Cyclonic Intensification in the Indian Ocean
The North Indian Ocean, encompassing the Arabian Sea and the Bay of Bengal, is experiencing a fundamental change in tropical cyclone behavior due to rising Sea Surface Temperatures (SSTs).
Thermodynamics of Rapid Intensification
An increase in SSTs above the baseline convective threshold of 28°C provides abundant latent heat energy to developing low-pressure systems. This thermal energy fuels rapid intensification, where a cyclone’s maximum sustained winds increase by 35 knots or more within a single 24-hour window. This dynamic was demonstrated by super-cyclones like Amphan and Fani, which transformed rapidly before making landfall.
Altered Track Dynamics in the Arabian Sea
Historically, the Bay of Bengal experienced a significantly higher frequency of tropical storms than the Arabian Sea.
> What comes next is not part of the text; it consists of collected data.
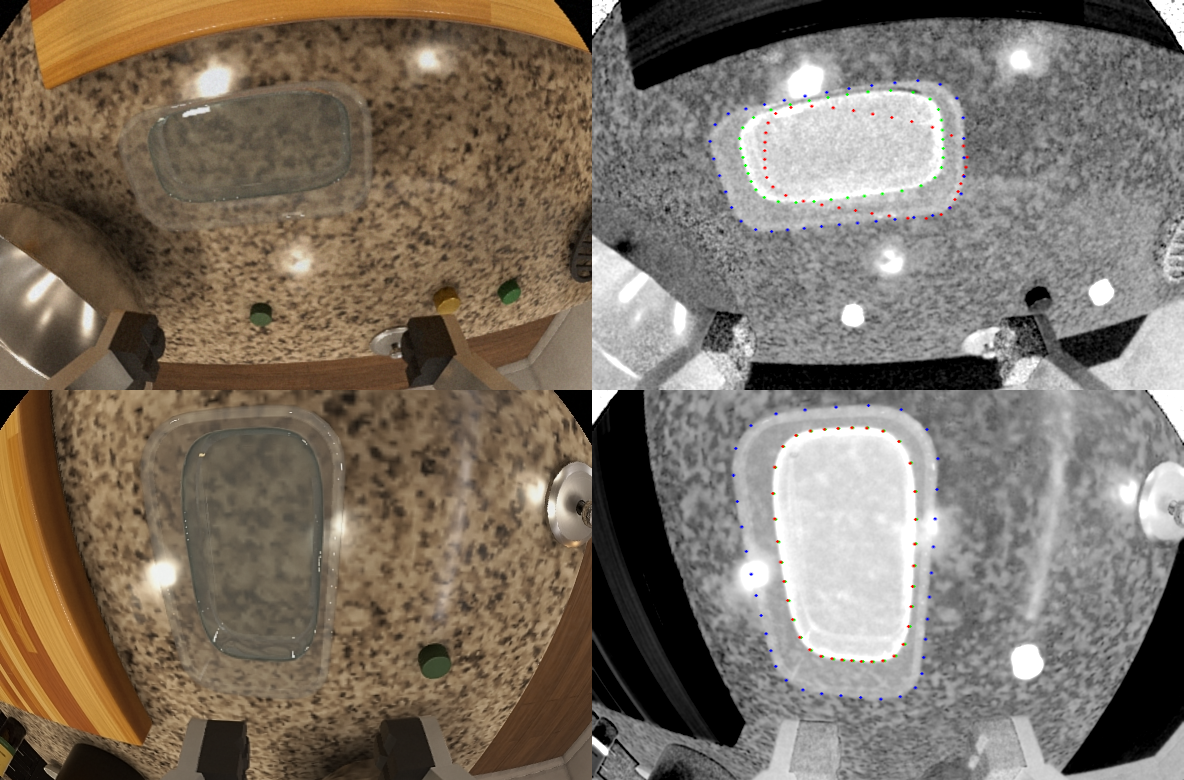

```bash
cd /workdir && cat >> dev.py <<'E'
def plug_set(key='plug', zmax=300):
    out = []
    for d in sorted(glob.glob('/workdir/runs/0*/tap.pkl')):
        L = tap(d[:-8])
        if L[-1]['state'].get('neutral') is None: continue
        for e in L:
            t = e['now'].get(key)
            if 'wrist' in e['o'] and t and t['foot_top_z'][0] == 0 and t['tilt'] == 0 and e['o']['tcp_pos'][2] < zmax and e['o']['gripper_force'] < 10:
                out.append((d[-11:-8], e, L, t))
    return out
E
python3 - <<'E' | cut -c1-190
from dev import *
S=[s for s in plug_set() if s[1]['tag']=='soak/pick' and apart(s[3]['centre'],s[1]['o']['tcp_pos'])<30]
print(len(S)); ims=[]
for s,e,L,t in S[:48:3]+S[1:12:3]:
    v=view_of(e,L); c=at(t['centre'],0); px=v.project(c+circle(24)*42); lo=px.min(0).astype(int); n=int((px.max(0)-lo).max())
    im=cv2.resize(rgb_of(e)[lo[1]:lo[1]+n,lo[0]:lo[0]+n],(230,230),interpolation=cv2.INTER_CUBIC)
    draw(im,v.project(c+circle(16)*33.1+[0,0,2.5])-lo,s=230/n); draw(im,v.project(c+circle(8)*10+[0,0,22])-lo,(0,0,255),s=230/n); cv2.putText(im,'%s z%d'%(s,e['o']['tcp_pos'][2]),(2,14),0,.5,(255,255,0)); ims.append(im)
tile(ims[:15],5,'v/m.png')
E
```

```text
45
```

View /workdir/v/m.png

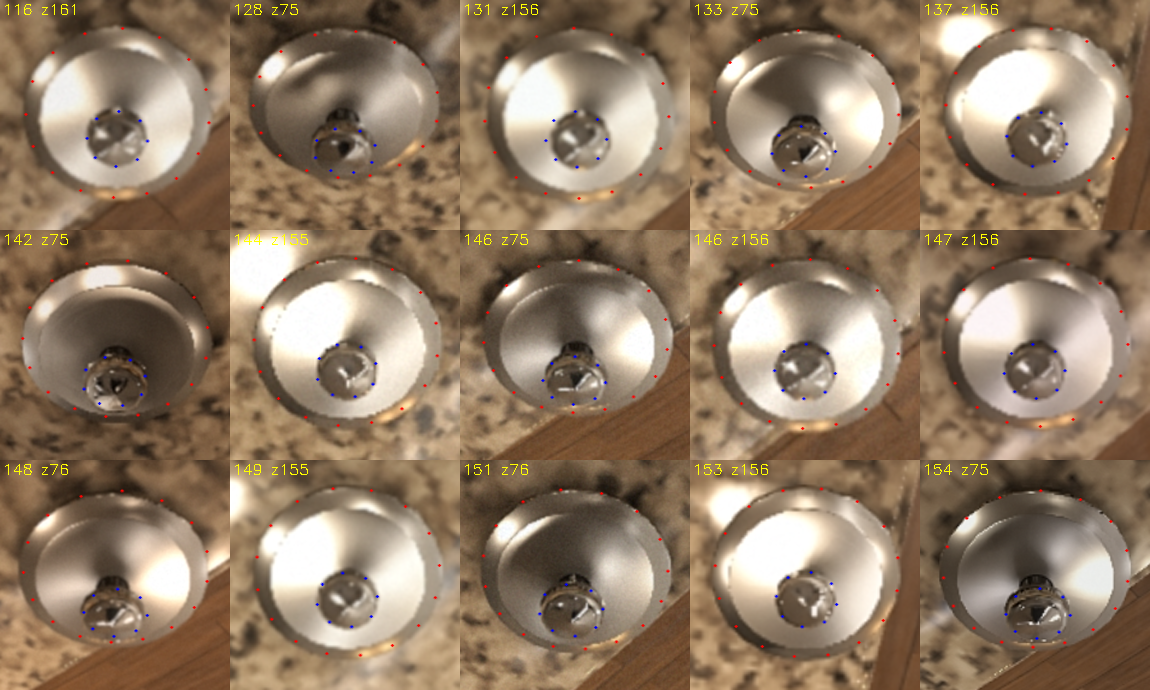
However, rising ocean temperatures in the western Indian Ocean have closed this gap, leading to a higher frequency of severe cyclonic storms along India’s western coast.
Global Conservation Frameworks and Targets
International policy focuses on creating unified spatial protection zones to arrest biodiversity loss and restore ecosystem resilience.
The Kunming-Montreal 30×30 Target
Adopted under Target 3 of the Kunming-Montreal Global Biodiversity Framework, this goal binds signatory nations to ensure that at least 30% of global terrestrial, inland water, and coastal and marine areas are effectively conserved and managed by 2030. Protection strategies emphasize establishing well-connected Marine Protected Areas (MPAs) and recognizing Other Effective Area-based Conservation Measures (OECMs).
The BBNJ Treaty (High Seas Treaty)
Concluded under the United Nations Convention on the Law of the Sea (UNCLOS), the international legally binding instrument on the conservation and sustainable use of marine Biological Diversity of Areas Beyond National Jurisdiction (BBNJ) provides the legal mechanism to establish MPAs in international waters, which cover nearly two-thirds of the global ocean.
| Conservation Instrument | Spatial Jurisdiction | Core Legal Objective |
| Marine Protected Areas (MPAs) | National Territorial Waters & EEZ | Restricts commercial extraction; regulates local fishing and tourism. |
| OECMs | Coastal Communities / Indigenous Zones | Achieves positive biodiversity outcomes outside formal reserves. |
| BBNJ Framework | High Seas (Beyond 200 nautical miles) | Standardizes Environmental Impact Assessments (EIAs) in international waters. |
IASPOINT Booster Facts for UPSC
- First Marine National Park in India: The Marine National Park in the Gulf of Kutch, Gujarat, established in 1982, stands as India’s first designated marine protected sanctuary.
- Coral Bleaching Alert Monitoring: The Indian National Centre for Ocean Information Services (INCOIS), Hyderabad, operates a specialized “Coral Bleaching Alert System” (CBAS) using satellite-derived SST anomalies to issue bi-weekly alerts.
- The Kelp Forest Carbon Dimension: Beyond mangroves and seagrass beds, underwater kelp forests function as a major global marine carbon sink, covering about 25% of the world’s coastlines.
- The London Convention (1972): This global anti-pollution treaty directly bans the deliberate dumping of industrial wastes and radioactive materials from vessels into open ocean waters.
- Microplastic Trophic Transfer: Marine organisms ingest microplastics (particles smaller than 5mm), allowing toxic synthetic compounds to accumulate up the food chain via biomagnification, ultimately impacting human food security.